Unseren neuen Kommentar für den 11.12.16 finden Sie hier.


Spekulanten bekamen Angst

Knapp ist allenfalls Benzin. Selbst diese Feststellung gilt als Momentaufnahme. Sie kann sich in den kommenden Wochen ändern, wenn in den USA auf Grund der hohen Benzinpreise weniger Sprit als üblich gekauft werden sollte. Rohöl und Heizöl ist reichlich vorhanden. Vor diesem Hintergrund entschlossen sich Spekulanten gestern, ihre Positionen auf steigende Preise zu eliminieren. Eine kräftige Abwärtsreaktion war die Folge. Für Rohöl und Heizöl bedeutet das eine Festigung ihrer Seitwärtstrends. Die Preise drohten in den letzten Tagen in Richtung Aufwärtstrend abzugleiten. Seine bullische Note hat der Markt durch die gestrige Bewegung allerdings noch nicht in Gänze verloren. Der Dollar wird von positiven Konjunkturdaten und vom steigenden Verbrauchervertrauen in den USA unterstützt. Er hält seinen moderaten Aufwärtstrend.

preistreibende (bullische) Einflüsse: Raffinerieprobleme in den USA
Atomstreit mit dem Iran und Sanktionen
Rebellen kündigen weitere Ausfälle in Nigeria an
Negative Hurrikanprognosen für die USA
EIA erhöht Nachfrageprognose

preisdrückende (bärische) Einflüsse: Leichte Entspannung in Nigeria
USA und Iran verhandeln über Irak
Bestandsaufbau in den USA erwartet
US-Benzinnachfrage könnte sinken
Hohes Rohölangebot in den USA
Nigeria wird stillgelegtes Ölfeld im Juni reaktivieren

Unsere Heizölpreise geben nach. Sie bleiben damit ihrem Seitwärtstrend treu.
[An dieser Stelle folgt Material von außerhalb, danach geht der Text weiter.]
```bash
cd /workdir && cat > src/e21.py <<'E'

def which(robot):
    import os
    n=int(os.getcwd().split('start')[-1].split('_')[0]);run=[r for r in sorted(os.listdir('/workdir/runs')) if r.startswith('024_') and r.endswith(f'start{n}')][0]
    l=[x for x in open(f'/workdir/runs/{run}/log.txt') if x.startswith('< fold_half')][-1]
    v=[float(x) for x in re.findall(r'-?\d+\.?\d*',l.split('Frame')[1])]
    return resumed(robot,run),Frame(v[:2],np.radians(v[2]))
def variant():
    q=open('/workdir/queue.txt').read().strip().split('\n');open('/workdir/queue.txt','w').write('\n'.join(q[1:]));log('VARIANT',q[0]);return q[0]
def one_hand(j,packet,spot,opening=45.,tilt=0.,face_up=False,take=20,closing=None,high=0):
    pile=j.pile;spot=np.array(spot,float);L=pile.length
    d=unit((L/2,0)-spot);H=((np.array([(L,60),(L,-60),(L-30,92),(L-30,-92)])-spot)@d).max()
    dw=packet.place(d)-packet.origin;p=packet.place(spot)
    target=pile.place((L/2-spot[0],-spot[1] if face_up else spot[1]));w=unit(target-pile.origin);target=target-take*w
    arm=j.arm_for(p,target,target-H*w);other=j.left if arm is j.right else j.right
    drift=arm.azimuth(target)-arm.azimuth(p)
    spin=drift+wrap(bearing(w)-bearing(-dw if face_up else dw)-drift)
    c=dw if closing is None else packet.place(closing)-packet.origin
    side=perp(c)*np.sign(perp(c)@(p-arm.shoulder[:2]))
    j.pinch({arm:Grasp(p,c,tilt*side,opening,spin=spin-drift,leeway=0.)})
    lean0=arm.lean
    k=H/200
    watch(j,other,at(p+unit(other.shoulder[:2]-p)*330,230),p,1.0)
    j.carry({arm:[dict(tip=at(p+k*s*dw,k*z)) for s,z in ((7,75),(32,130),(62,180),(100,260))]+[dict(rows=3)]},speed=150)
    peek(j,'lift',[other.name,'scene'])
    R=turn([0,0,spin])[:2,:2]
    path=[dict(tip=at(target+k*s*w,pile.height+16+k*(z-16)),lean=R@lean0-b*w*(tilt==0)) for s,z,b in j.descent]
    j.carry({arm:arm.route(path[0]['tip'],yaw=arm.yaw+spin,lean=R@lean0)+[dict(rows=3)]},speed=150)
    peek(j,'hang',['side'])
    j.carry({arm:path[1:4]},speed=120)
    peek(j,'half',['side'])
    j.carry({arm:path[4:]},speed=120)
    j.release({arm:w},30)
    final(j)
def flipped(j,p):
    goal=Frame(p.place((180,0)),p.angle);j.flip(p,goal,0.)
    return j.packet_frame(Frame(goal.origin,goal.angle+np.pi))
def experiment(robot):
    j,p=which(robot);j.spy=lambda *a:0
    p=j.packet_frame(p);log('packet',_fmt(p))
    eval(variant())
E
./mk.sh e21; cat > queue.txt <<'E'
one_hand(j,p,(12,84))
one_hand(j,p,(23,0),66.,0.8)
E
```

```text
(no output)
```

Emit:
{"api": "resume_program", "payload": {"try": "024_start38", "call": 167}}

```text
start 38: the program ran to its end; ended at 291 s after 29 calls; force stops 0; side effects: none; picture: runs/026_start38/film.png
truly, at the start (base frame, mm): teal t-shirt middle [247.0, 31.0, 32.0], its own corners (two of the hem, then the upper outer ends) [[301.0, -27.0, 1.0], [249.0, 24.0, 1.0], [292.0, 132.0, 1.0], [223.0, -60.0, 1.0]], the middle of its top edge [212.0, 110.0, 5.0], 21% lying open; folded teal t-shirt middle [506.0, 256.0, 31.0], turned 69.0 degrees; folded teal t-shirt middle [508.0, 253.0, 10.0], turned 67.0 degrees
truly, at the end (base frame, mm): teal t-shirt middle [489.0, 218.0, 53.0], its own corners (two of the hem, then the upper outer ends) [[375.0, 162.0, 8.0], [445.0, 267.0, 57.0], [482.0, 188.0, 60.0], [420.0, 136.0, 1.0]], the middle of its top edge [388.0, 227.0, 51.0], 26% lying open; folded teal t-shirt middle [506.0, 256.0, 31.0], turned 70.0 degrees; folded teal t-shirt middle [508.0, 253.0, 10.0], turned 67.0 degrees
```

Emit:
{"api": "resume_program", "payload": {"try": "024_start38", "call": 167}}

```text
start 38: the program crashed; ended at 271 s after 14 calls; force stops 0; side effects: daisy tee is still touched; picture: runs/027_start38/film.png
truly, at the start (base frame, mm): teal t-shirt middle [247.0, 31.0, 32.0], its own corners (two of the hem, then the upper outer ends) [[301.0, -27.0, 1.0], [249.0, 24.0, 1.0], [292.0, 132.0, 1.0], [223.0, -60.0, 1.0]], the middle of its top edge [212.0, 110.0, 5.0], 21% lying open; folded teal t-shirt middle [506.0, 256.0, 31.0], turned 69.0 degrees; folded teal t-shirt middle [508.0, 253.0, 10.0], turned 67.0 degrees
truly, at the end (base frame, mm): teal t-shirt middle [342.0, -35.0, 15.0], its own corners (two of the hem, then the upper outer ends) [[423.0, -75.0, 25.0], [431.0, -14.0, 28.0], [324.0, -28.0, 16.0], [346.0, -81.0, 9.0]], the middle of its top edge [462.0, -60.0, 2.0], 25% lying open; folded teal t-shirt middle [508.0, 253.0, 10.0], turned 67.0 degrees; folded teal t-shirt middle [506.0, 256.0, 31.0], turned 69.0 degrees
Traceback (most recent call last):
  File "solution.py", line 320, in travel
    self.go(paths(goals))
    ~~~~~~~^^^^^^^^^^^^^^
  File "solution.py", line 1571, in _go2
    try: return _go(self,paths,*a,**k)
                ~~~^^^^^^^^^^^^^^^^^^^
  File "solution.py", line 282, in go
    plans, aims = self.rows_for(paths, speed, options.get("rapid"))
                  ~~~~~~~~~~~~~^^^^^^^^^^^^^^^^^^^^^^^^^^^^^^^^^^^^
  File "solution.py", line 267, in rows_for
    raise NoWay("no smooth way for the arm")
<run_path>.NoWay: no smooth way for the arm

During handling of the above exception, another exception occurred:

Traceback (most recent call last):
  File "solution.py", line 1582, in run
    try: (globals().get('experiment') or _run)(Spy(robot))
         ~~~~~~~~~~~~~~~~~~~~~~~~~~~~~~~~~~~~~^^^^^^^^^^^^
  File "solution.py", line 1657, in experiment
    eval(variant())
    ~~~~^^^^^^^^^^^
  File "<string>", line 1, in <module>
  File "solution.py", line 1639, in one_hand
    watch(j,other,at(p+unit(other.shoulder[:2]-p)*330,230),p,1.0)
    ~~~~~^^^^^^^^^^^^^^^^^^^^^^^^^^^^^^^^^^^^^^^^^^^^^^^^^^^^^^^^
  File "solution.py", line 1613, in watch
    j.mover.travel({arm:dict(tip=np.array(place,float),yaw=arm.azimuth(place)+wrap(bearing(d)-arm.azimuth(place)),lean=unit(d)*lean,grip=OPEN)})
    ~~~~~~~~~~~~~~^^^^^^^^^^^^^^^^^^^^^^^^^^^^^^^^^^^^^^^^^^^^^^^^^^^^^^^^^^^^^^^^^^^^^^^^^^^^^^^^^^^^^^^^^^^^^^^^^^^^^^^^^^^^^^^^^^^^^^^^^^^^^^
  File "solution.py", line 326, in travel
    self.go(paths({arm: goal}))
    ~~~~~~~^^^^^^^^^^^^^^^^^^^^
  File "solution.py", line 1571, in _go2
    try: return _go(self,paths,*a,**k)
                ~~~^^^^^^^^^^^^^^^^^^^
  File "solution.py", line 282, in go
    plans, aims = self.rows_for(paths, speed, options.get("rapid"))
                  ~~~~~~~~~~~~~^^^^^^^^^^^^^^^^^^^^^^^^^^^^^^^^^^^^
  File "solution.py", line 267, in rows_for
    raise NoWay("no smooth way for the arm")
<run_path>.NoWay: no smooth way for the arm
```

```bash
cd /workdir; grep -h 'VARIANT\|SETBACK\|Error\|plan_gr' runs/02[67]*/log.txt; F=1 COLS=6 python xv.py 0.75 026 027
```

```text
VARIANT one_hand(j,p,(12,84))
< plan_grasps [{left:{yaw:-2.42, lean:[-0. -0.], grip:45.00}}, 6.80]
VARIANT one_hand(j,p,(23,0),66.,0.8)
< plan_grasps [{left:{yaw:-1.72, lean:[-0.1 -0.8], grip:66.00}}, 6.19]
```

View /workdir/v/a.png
Der Handel hatte die letzte Preisspitze des Weltmarkts für den Binnenmarkt mit schmerzhaftem Margenverzicht geschliffen. Gestern gaben die Preise weltweit nach. Damit kann der Handel wenigstens wieder eine Minimalmarge einpreisen. Für Verbraucher hat sich die Lage gegenüber dem Vorjahr gebessert. Heizöl ist rund zehn Prozent günstiger. Für Händler ist die Lage weiterhin schlecht. Heizöl wird immer noch nicht gekauft. Die Wahrscheinlichkeit einer sprunghaften Nachfragesteigerung im Herbst ist groß. Das würde die Preise und die Lieferzeiten ebenfalls sprunghaft steigen lassen.